The Venema family returned to the United States in 1963 and Richard accepted a call to Harderwyk CRC in Holland,MI. In 1966 he again responded to a mission call; this time from the CRC’s Board of Home Missions, under the auspices of the San Jose CRC, who called him to serve as the pastor and director at Friendship House for American Indians in the San Francisco Bay area.

“In all the churches my father served,” says Dr. Cornel Venema, “I believe my mother was able to display her gifts to the fullest during the time he served the Friendship House CRC in San Francisco. There my mother’s gifts were uniquely suitable to helping many Indian mothers and their children, who often lived in very difficult circumstances.”

“Carrie in many ways was a mother to these people,” writes Dr. Richard Venema. “She saw to it that they knew that they were always welcome in our home.” Relating how helpful his children also were in this ministry, he adds: “Cornel was the darling of the mothers in that he was as fond of the babies and children as they were of him. They welcomed his babysitting and it was not unusual to hear a mother ask, ‘Where is Cornel?’ In fact, one of the mothers named her little baby, Cornel, in honor of him.”

Dr. Richard Venema’s work at Friendship House ended in 1970 and the church subsequently closed. The ministry to Native Americans, however, continued under the direction of two women who had been blessed by it.

Because the Venema family moved so often, Cornel attended several different schools. His original dislike for education may have been due in part to beginning school when he was only four years old. He attended two separate grammar schools in New Zealand. After the return to the States, he attended two elementary schools and a middle school in Michigan. When the family moved to the San Francisco area, he attended Alameda Christian School for a year before graduating. His first three years of secondary education were at Walnut Creek Christian Academy. The family then moved to Iowa, where Cornel completed his basic education at Pella Christian High School, graduating in 1971.

Over the course of the two decades following Dr. Richard Venema’s work at Friendship House, Richard served three different congregations named First CRC: initially in Pella, IA (1970-1975), then in South Holland, IL (1975-1980), and finally in Chino, CA (1980-1989). During these years, he received his M.Div. from Calvin Theological Seminary (1977), and completed his Doctor of Ministry from Northern Baptist Seminary in Lombard, IL (1981).
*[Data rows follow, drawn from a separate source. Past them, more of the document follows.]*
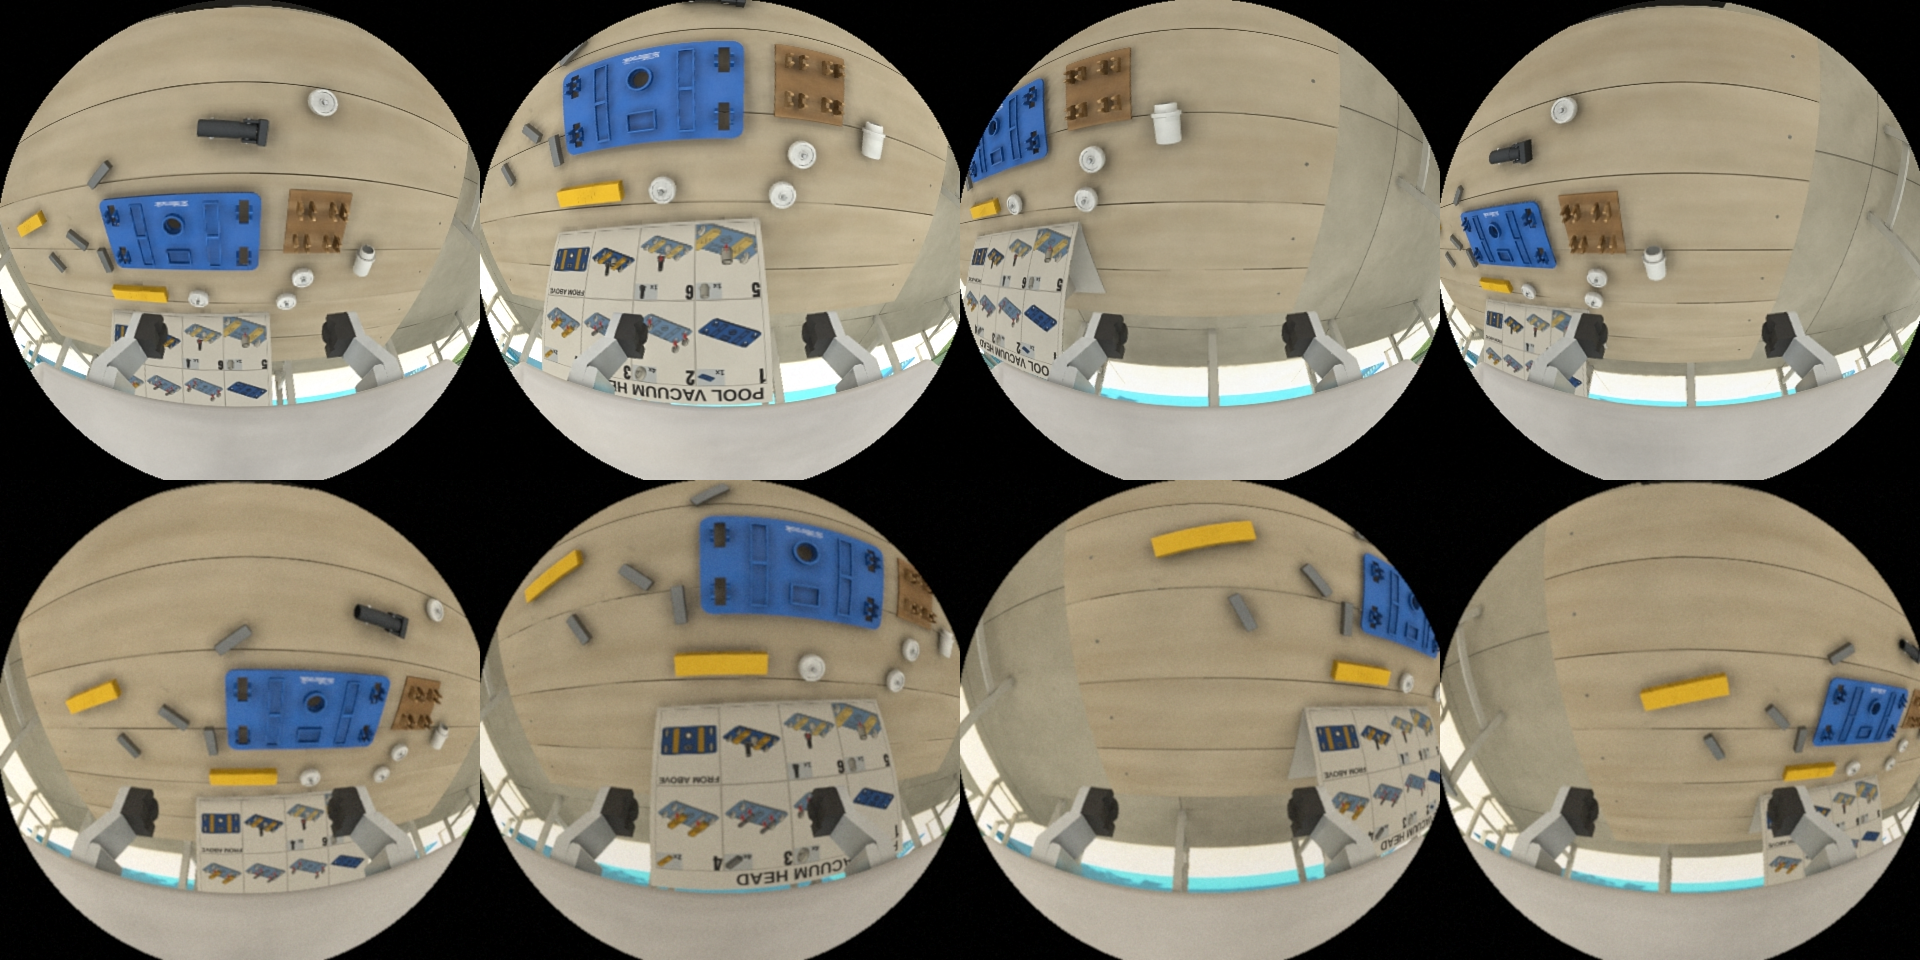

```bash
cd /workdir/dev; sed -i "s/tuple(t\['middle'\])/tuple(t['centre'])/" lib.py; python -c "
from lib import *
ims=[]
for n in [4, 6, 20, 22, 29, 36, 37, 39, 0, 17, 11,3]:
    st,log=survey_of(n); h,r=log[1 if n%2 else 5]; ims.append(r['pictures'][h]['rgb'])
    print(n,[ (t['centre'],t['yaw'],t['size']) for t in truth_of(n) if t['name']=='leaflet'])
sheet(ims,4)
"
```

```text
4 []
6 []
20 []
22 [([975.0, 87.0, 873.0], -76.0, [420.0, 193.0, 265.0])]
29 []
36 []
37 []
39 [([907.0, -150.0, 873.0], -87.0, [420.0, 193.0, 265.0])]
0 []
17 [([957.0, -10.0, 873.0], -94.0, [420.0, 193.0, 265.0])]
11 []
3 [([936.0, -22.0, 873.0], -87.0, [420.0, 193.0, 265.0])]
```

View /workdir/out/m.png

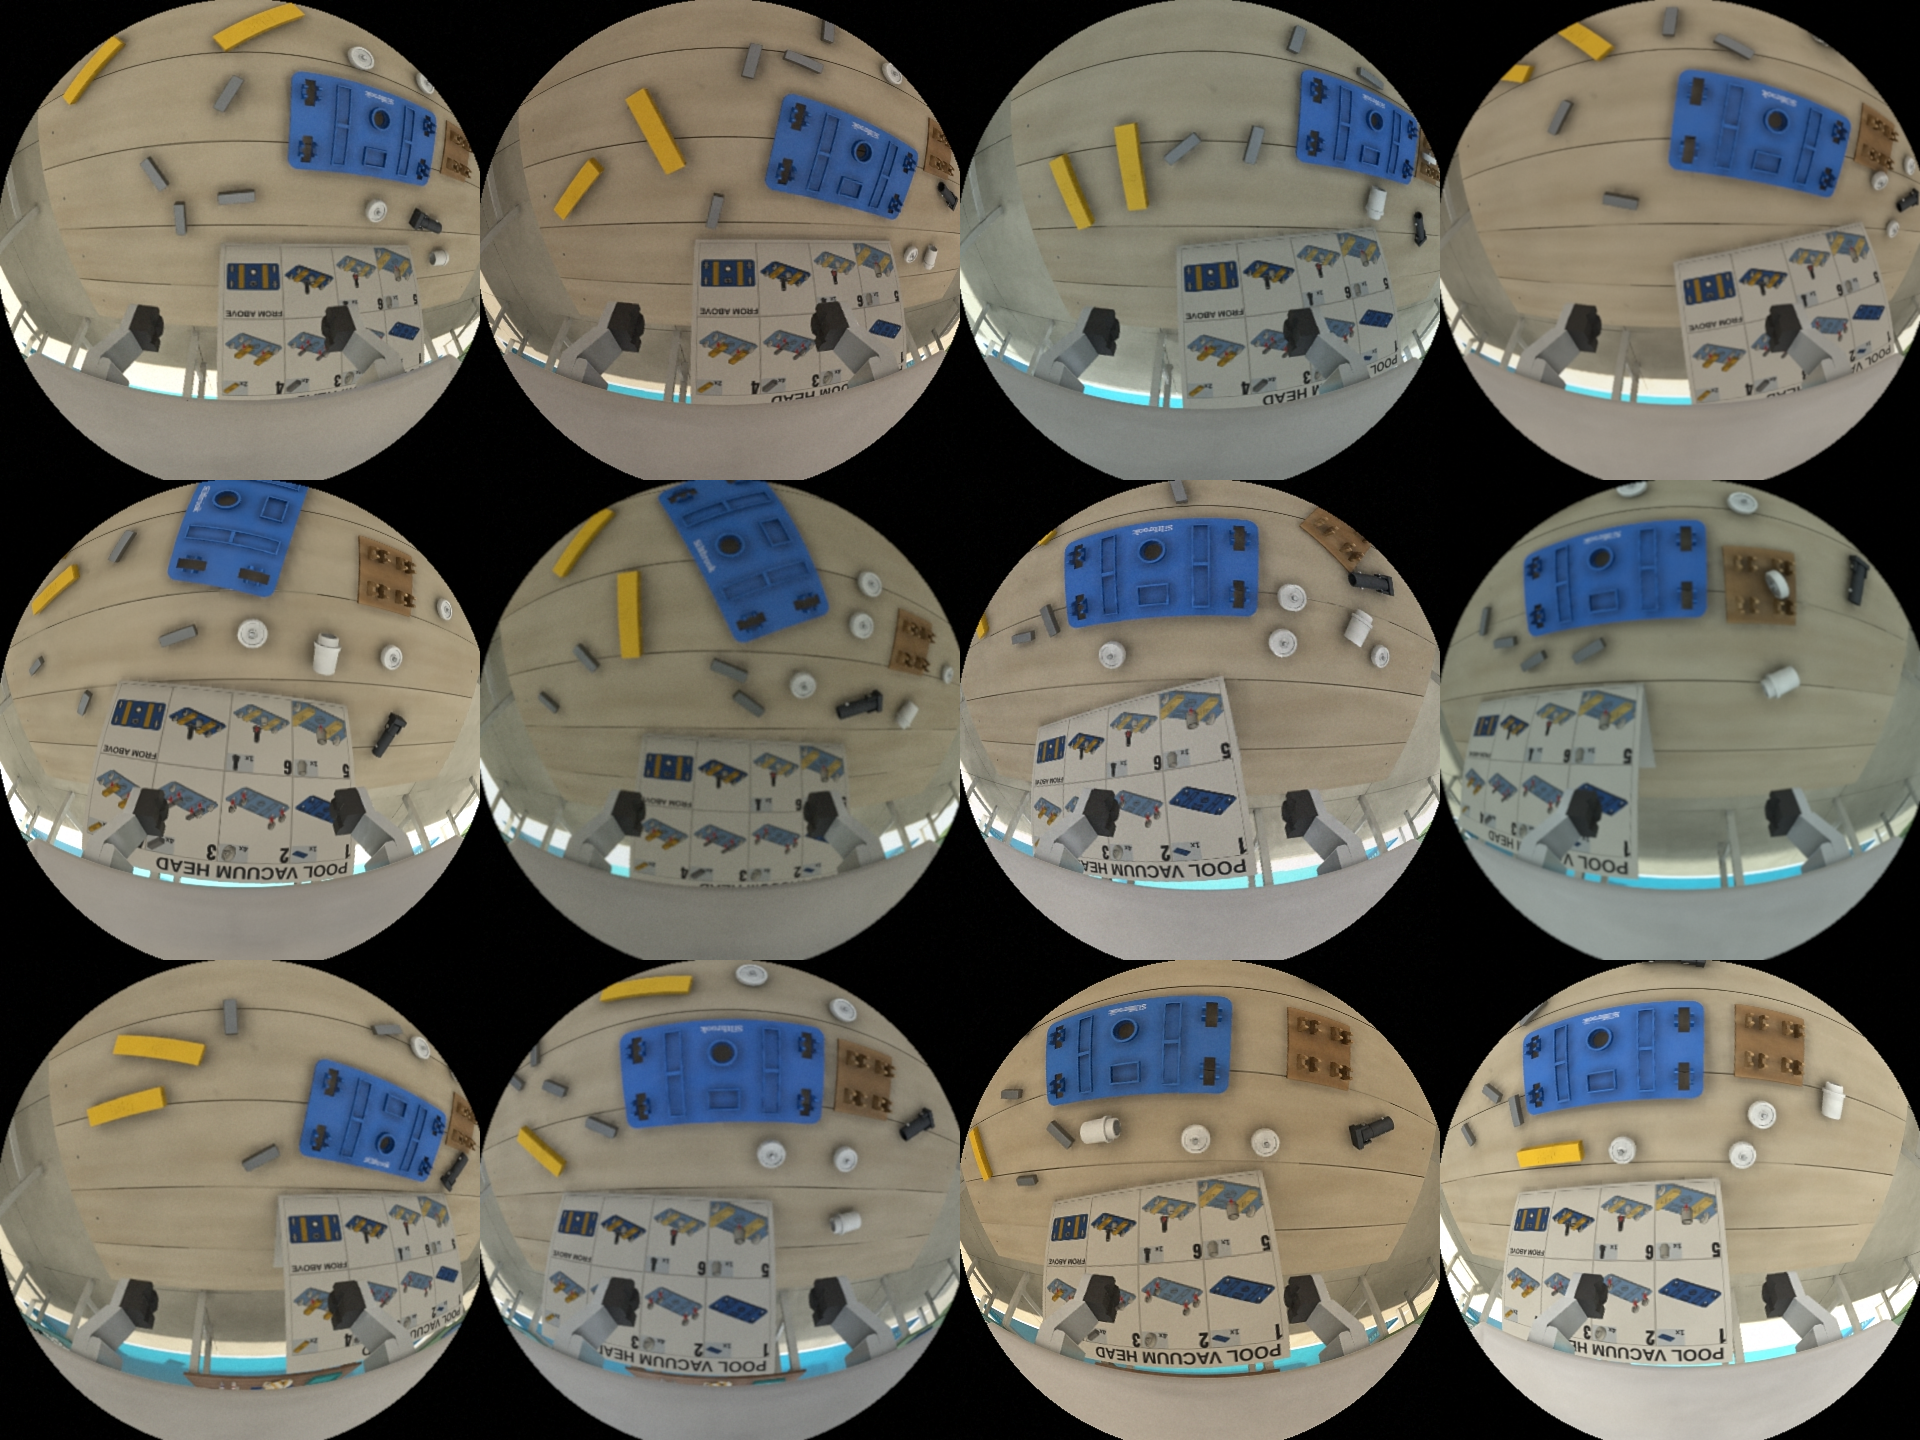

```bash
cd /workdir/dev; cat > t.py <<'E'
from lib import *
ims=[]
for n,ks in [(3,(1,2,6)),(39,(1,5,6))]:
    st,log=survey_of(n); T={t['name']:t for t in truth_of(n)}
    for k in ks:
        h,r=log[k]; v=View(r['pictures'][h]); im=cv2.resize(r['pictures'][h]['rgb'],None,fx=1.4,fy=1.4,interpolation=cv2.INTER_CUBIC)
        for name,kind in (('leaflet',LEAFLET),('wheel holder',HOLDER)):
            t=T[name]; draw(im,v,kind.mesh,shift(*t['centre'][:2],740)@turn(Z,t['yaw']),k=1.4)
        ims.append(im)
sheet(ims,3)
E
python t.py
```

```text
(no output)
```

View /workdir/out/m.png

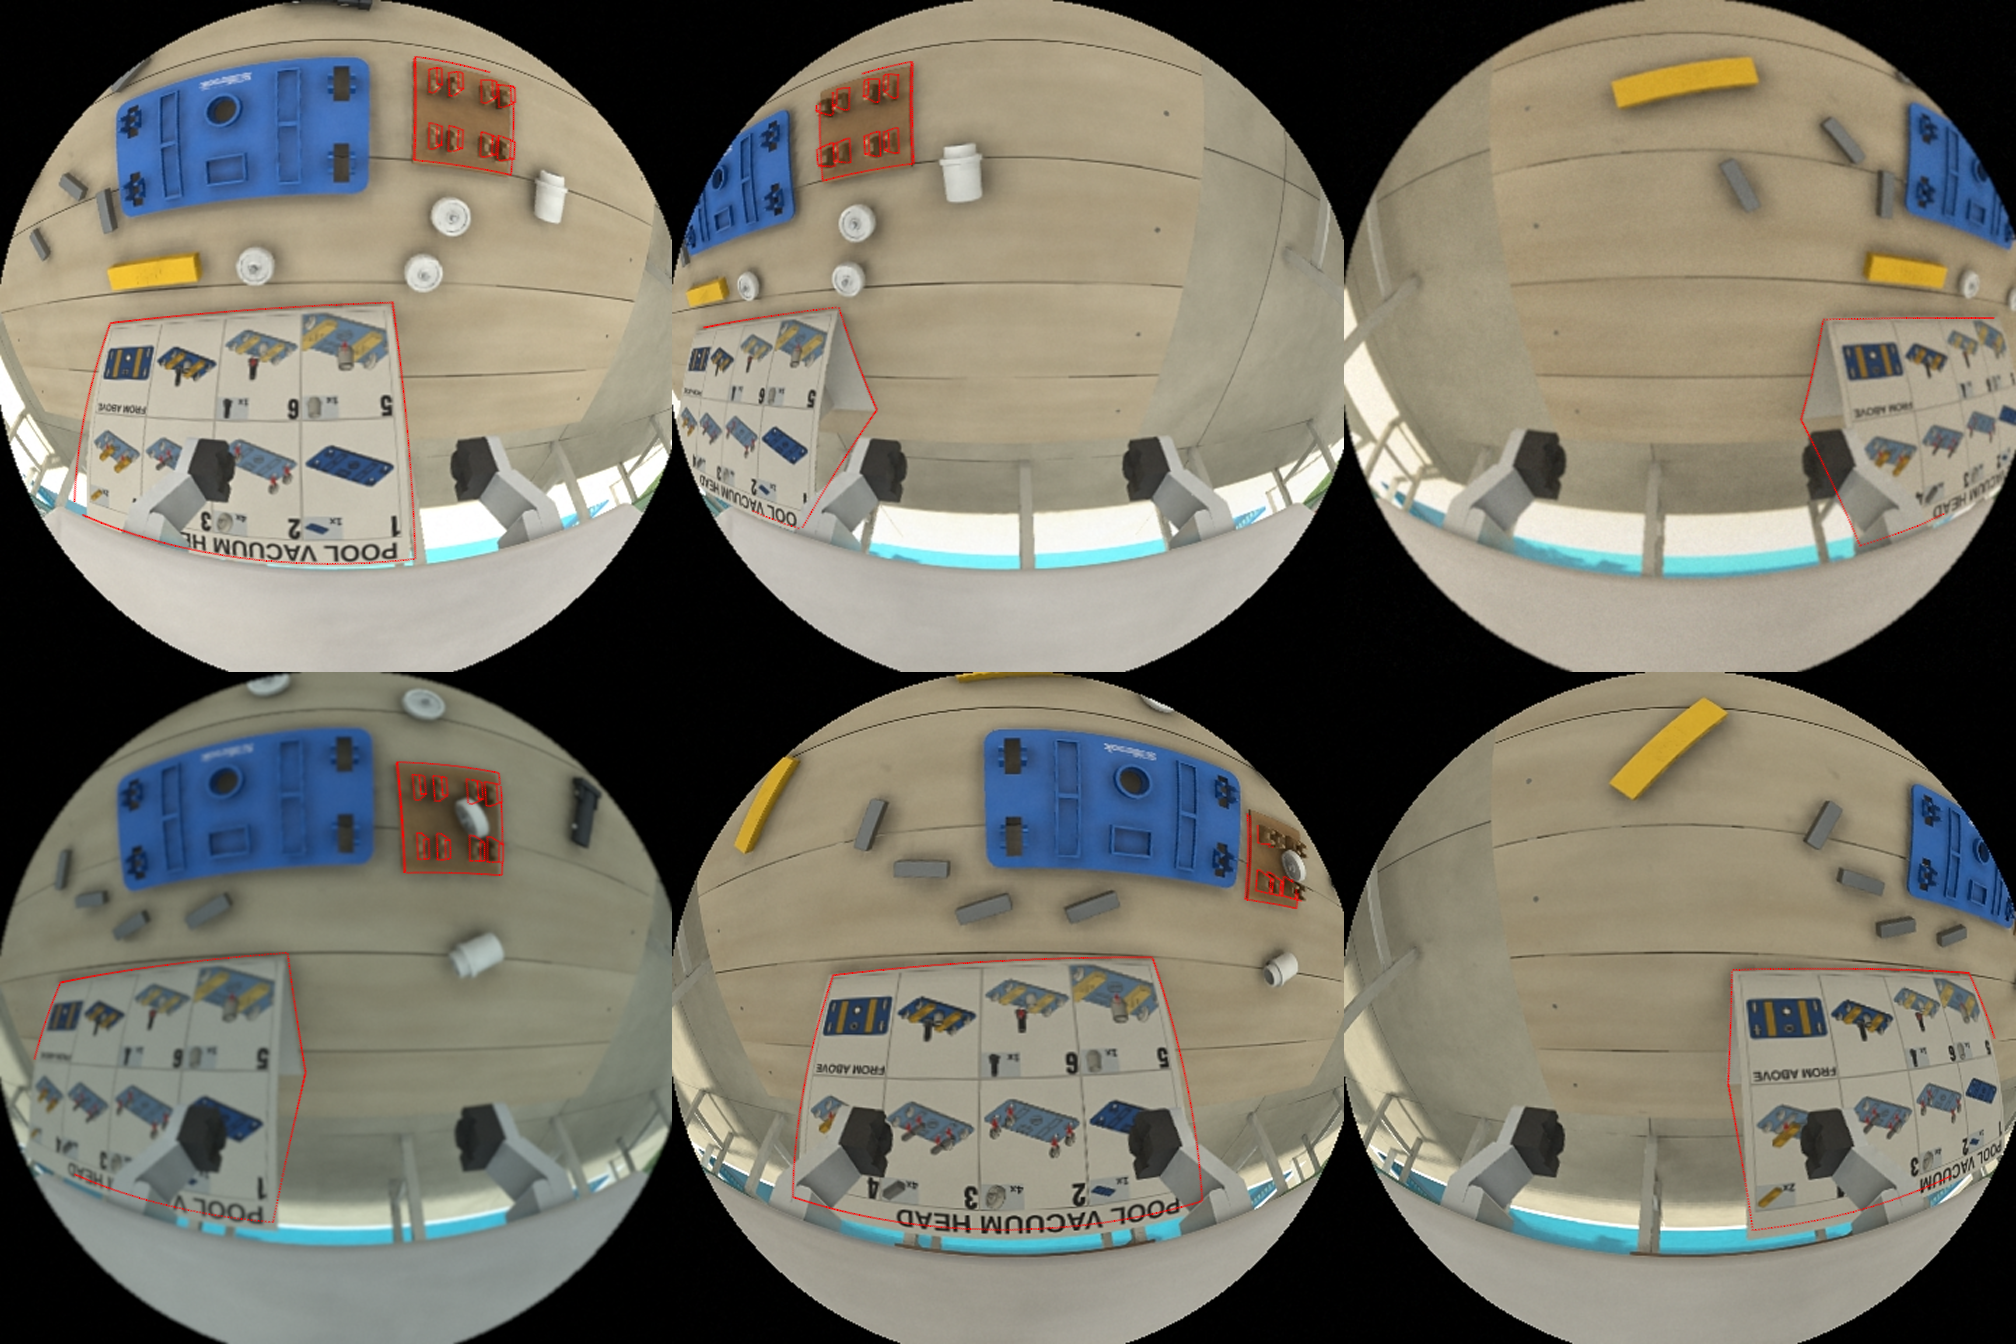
Meanwhile Cornel attended Trinity Christian College for three years (1971-1973) before transferring to Dordt College. Reasons for the transfer may have been primarily personal. On August 27, 1974, Cornel married Nancy Van Gorp, a classmate during his one year at Pella Christian High. Cornel graduated from Dordt in 1975 with a degree in philosophy. He received his B.D. from Calvin Theological Seminary in 1978, and studied at Princeton Theological Seminary from 1978-1982. He was ordained in the CRC in Ontario, CA, in 1982, and completed his Ph.D. requirements for Princeton in 1985. The two Venema families lived in close proximity until 1988, when Cornel was appointed Professor of Doctrinal Studies at Mid-America Reformed Seminary.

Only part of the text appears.